Saturday, February 5, 2011

Fierce Love

Emotions are so powerful. We can feel captivated, crushed, enraptured, enamored, angry, compassionate, lonely, important, degraded... all in the matter of minutes. All of these emotions are real and we feel them very deeply in the untouchable parts of our being. Here's the kicker - they may not be true.

For example:

Boyfriend (ex) just called me about a half hour ago to tell me we can no longer see each other. Instant emotional tidal wave crushing the very being of my heart. We already broke up two or three weeks ago and I felt my world collapsing around me as I cried (bawled, sobbed, felt like my stomach was going to come out of me and my ribs were going to break to pieces as my now black and dead heart bounced on the floor).

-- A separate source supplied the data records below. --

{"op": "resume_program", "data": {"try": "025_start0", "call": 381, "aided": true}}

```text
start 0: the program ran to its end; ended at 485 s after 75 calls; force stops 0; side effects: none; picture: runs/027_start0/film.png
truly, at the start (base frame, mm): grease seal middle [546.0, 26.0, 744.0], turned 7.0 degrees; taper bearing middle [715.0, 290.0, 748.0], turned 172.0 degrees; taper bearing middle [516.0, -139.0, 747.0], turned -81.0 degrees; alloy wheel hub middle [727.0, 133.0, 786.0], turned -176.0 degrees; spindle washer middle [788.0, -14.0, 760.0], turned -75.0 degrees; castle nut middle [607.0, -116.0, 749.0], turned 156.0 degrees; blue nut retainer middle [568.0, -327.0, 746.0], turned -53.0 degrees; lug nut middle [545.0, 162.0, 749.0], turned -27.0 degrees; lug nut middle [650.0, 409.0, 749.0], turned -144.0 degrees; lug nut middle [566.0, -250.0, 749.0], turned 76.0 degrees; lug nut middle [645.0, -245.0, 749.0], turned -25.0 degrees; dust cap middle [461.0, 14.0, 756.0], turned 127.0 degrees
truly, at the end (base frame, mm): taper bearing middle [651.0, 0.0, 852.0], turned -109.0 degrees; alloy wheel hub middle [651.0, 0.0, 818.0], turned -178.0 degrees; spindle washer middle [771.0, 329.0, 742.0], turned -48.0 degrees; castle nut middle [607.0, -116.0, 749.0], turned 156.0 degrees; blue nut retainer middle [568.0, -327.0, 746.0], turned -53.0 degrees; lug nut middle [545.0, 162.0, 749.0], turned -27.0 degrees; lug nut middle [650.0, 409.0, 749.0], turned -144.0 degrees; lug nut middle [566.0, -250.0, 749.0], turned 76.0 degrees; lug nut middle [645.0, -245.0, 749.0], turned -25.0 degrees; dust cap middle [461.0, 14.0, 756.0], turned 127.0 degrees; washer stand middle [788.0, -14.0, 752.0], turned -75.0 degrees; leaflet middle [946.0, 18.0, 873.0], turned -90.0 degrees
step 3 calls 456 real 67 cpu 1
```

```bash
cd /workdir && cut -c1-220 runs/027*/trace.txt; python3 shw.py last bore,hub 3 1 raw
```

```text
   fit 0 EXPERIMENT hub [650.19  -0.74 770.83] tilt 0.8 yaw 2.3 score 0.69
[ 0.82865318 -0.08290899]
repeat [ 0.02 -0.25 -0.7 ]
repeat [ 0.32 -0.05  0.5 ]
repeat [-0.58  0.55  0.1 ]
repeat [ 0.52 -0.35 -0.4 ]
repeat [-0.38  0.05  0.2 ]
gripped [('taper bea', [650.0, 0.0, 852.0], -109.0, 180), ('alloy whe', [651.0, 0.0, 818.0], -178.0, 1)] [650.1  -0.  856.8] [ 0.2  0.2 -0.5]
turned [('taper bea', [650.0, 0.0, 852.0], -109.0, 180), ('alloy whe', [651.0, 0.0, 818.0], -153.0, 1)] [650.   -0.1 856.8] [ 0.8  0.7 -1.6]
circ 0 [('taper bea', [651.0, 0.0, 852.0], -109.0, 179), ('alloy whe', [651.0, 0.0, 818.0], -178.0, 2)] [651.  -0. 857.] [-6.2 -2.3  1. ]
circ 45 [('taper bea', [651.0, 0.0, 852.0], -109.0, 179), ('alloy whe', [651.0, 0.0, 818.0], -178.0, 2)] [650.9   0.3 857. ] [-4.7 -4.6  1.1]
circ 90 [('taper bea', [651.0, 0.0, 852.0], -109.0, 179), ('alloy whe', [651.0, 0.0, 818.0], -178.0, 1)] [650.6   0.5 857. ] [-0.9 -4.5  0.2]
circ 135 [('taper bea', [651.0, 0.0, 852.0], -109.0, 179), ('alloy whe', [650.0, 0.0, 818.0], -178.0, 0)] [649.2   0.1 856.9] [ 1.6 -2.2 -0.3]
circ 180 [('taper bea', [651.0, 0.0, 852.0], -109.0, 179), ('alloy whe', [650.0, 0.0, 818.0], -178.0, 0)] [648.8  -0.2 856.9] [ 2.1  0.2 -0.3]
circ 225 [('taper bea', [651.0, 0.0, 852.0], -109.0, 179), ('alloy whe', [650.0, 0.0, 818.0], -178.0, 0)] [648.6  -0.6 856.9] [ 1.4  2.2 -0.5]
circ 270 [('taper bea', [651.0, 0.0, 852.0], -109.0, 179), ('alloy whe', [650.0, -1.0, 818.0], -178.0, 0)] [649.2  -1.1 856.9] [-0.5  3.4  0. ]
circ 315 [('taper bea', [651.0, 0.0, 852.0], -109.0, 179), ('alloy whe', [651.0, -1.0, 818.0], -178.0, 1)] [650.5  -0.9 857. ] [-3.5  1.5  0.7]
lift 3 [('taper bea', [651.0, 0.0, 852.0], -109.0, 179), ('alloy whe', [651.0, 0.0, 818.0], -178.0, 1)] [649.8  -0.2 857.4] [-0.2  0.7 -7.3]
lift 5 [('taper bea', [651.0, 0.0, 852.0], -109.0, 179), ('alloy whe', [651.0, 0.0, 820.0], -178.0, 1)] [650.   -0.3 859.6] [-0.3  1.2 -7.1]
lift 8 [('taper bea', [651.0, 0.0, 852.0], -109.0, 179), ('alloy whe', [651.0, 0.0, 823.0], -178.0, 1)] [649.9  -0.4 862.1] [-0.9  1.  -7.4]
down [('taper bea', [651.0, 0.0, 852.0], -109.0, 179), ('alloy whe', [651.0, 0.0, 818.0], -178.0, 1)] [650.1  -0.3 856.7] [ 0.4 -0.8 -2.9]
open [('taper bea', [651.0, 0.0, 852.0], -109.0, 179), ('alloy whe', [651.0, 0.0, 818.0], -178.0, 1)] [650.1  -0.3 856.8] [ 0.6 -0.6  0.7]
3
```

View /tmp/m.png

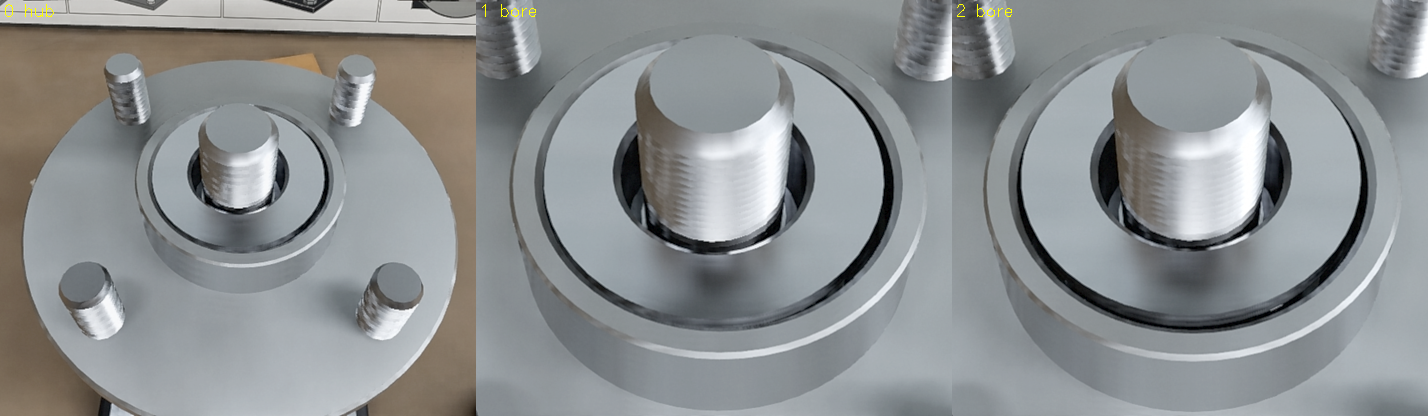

Now comes the interesting part of this break up extraordinaire - we both know that it is for the right reasons. We aren't angry with one another. Actually, we both really care for one another.

Background story:

Our relationship was originally based on this guy that Boyfriend used to be. He was trying to be a godly man, one of excellent morals, one who was funny and smart and witty. He knew when to tease me and when to quit, we had deep conversations, and we talked every night for six months after I moved to Minnesota and away from him.

When I moved to Washington last year about this time, I was already deeply and madly and fiercly in love with him. That still has not changed. But our relationship ended up becoming a trap. We were getting in each others ways and most importantly, getting in the way of God.

When Boyfriend (ex) and I are apart, I quickly find my way back into God's arms. I look in the mirror. I am honest with myself. I am honest with God. I realized that it is going to be awhile before I am fully alright again and suddenly I find myself happier, more free, able to enjoy God's glory. I find myself picking up relationships I have abandoned because I have been trapped inside my emotional hurricane that I created myself. By escaping this emotional hurricane, I become a better and happier person. I am able to do more for God and for the people around me.
Boyfriend (ex) knows this. He sees it the next time we are together... and then envelops me back into his hurricane. (Not on purpose of course, but because I miss him and I love him, I want to be around him. I'm comfortable. See how this happens???)

Now this is just speculation, so I am not 100% sure if this is true:
Boyfriend (ex) seems to stay trapped in his emotional hurricane. He can't escape it because he hasn't faced the demon of a hurricane. He hasn't acknowledged the steps that he needs to take to be able to return to his original state.

Now back to the point:
So many times I 'feel' a certain way. Someone cuts me off on the freeway and I get angry. I am hurting becuase Boyfriend (ex) and I are apart.

What if I knew the intentions of the person that was cutting me off on the freeway? Perhaps they were in a hurry to get to work on time. Boyfriend (ex) actually DOES care for me and we are apart because he isn't the person that he can be when we are together.

Both situations are extremely difficult because we really do feel these emotions. When people are lonely or upset, it is hard to see past those emotions to get to the truth. More times than not there is an upside to the situation.

It can work in the opposite direction as well. People can be very much in love and be getting married but do not have their married life planned. They may not understand how they are going to work on finances together, or if they both want children, or if they are honestly marriable.

People can be happy when they are on drugs but the drugs can be destroying their bodies.